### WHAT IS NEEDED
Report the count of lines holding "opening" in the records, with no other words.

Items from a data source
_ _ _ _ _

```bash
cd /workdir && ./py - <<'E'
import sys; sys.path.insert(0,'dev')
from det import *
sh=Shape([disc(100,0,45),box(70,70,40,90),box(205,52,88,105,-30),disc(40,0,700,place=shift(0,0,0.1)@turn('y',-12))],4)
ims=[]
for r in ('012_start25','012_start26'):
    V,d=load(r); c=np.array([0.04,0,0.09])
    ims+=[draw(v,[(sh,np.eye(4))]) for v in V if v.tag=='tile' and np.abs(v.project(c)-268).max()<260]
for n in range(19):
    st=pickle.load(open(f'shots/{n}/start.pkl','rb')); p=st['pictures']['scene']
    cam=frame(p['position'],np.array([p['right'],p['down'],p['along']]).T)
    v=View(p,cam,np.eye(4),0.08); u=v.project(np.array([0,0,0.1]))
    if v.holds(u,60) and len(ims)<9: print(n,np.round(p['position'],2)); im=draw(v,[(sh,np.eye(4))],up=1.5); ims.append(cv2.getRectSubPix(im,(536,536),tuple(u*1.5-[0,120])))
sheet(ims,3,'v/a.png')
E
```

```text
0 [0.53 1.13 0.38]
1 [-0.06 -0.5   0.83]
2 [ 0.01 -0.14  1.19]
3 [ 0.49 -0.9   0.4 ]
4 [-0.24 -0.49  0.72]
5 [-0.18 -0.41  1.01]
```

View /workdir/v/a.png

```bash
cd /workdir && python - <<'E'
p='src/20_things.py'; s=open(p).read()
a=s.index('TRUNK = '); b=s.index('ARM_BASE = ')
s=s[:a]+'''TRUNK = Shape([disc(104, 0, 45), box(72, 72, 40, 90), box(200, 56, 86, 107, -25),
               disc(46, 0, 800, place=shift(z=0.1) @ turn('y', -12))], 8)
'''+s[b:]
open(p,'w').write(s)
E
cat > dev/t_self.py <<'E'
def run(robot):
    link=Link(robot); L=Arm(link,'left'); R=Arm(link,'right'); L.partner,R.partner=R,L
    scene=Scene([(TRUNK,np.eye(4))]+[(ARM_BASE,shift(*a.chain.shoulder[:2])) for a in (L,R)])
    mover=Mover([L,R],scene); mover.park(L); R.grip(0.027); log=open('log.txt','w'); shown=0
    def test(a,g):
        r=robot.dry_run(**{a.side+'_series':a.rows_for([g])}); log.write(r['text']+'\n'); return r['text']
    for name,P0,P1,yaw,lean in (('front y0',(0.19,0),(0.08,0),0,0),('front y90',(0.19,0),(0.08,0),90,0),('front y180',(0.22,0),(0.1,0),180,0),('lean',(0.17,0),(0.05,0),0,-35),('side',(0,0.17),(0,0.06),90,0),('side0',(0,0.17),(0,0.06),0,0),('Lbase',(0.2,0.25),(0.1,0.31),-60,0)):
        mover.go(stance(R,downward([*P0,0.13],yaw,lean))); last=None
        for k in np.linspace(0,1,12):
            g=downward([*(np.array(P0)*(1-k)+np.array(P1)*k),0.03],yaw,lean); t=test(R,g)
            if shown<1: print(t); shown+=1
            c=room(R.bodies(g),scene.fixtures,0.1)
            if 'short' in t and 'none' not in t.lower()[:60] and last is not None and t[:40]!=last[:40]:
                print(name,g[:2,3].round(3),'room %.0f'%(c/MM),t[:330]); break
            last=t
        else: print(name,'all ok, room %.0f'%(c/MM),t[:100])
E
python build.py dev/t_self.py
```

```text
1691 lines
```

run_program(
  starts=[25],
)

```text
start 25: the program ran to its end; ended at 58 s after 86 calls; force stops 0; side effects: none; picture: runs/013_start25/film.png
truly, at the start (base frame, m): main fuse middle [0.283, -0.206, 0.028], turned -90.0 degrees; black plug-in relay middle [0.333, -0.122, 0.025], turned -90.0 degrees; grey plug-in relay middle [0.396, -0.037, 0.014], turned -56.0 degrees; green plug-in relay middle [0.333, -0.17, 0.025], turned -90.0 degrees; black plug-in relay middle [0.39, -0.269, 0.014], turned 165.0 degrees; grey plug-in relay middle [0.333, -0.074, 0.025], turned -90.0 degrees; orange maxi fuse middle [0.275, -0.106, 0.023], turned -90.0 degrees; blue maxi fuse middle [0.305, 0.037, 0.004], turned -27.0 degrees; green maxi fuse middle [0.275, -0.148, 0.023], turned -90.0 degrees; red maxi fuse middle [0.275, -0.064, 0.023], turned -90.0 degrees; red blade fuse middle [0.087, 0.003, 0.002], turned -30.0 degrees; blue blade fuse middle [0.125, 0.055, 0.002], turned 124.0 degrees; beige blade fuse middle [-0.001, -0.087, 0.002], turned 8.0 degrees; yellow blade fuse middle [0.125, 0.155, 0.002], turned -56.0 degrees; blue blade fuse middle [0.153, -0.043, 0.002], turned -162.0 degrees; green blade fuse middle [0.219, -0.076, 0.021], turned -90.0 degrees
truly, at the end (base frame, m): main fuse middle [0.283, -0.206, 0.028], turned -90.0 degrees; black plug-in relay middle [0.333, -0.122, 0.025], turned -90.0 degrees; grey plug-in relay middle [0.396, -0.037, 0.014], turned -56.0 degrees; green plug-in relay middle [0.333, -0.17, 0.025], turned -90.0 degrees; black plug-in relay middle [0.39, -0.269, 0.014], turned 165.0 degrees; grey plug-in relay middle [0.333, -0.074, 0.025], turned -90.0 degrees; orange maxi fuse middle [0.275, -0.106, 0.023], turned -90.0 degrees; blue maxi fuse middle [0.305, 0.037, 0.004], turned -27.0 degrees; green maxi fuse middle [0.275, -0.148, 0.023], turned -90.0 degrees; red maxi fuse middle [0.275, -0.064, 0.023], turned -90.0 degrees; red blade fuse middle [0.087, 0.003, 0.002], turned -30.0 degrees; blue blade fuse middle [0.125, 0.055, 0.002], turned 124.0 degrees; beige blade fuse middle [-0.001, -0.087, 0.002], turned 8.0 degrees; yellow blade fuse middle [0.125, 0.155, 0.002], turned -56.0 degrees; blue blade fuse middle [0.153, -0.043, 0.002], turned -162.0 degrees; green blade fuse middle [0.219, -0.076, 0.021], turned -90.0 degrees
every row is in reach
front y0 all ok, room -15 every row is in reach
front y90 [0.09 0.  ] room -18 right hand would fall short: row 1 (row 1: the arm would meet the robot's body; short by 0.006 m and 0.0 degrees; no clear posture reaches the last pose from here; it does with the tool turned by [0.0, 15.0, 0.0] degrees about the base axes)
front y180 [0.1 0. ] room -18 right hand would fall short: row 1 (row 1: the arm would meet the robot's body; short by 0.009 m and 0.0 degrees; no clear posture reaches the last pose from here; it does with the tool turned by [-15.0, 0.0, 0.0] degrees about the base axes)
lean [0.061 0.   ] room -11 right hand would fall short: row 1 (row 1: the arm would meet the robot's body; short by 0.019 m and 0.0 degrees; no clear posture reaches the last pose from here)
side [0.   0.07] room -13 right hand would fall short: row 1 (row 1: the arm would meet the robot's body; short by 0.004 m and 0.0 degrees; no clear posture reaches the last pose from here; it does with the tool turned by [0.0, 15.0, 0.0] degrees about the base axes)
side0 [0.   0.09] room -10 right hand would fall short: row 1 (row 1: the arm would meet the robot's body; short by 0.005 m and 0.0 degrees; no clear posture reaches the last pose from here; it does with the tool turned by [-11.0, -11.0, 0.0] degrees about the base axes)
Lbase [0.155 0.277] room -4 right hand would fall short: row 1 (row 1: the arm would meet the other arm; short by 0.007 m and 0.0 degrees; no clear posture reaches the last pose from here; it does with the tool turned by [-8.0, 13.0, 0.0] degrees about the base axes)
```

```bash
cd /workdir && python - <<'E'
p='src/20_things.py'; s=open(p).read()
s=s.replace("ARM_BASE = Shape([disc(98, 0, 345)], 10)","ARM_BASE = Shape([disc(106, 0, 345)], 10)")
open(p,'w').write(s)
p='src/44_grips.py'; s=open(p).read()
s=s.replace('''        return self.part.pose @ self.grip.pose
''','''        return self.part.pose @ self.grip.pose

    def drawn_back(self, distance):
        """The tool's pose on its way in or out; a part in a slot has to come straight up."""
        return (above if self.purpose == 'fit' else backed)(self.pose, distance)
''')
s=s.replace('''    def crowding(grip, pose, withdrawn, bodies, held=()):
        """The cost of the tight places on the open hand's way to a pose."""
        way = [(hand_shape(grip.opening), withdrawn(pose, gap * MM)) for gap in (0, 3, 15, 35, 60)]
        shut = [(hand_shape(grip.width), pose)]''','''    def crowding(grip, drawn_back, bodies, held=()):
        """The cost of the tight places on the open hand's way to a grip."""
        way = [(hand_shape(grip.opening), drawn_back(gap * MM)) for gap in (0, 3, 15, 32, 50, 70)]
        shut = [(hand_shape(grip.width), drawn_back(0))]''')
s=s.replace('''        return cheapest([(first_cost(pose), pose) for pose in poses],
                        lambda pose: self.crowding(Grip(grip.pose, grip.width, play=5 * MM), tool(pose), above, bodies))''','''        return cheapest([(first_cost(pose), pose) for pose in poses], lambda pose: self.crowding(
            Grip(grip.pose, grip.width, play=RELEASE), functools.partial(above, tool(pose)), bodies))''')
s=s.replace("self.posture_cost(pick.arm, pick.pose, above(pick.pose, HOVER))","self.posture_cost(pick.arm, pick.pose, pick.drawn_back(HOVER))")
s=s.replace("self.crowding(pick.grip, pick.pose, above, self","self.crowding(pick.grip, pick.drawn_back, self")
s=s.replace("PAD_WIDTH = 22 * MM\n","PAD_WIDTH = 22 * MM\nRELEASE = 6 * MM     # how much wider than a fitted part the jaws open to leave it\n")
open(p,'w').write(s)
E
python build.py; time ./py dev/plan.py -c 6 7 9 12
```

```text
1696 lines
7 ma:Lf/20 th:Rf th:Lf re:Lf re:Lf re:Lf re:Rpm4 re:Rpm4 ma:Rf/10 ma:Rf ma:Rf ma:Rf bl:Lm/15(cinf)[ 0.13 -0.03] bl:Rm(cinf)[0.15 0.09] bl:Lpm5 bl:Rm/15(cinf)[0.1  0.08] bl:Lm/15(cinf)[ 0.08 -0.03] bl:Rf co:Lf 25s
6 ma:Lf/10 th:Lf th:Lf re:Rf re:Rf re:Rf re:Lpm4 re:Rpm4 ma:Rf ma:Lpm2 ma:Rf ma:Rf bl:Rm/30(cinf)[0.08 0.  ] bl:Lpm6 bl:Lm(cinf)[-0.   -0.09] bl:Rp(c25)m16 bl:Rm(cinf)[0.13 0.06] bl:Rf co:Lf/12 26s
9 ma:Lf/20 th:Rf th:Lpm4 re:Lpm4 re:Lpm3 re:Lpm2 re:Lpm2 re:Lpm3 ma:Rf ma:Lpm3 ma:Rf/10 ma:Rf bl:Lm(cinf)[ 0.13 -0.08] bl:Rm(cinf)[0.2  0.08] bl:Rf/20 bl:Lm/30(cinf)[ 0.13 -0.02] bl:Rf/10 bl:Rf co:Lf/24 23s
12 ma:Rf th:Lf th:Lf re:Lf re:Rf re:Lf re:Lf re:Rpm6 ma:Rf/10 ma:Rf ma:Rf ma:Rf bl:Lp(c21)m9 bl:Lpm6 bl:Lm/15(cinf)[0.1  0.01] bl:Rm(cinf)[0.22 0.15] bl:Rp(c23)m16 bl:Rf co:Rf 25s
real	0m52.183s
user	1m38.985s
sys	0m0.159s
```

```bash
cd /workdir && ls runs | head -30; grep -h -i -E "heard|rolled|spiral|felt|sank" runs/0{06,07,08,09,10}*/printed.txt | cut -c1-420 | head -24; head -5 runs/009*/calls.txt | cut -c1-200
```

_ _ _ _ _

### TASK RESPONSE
2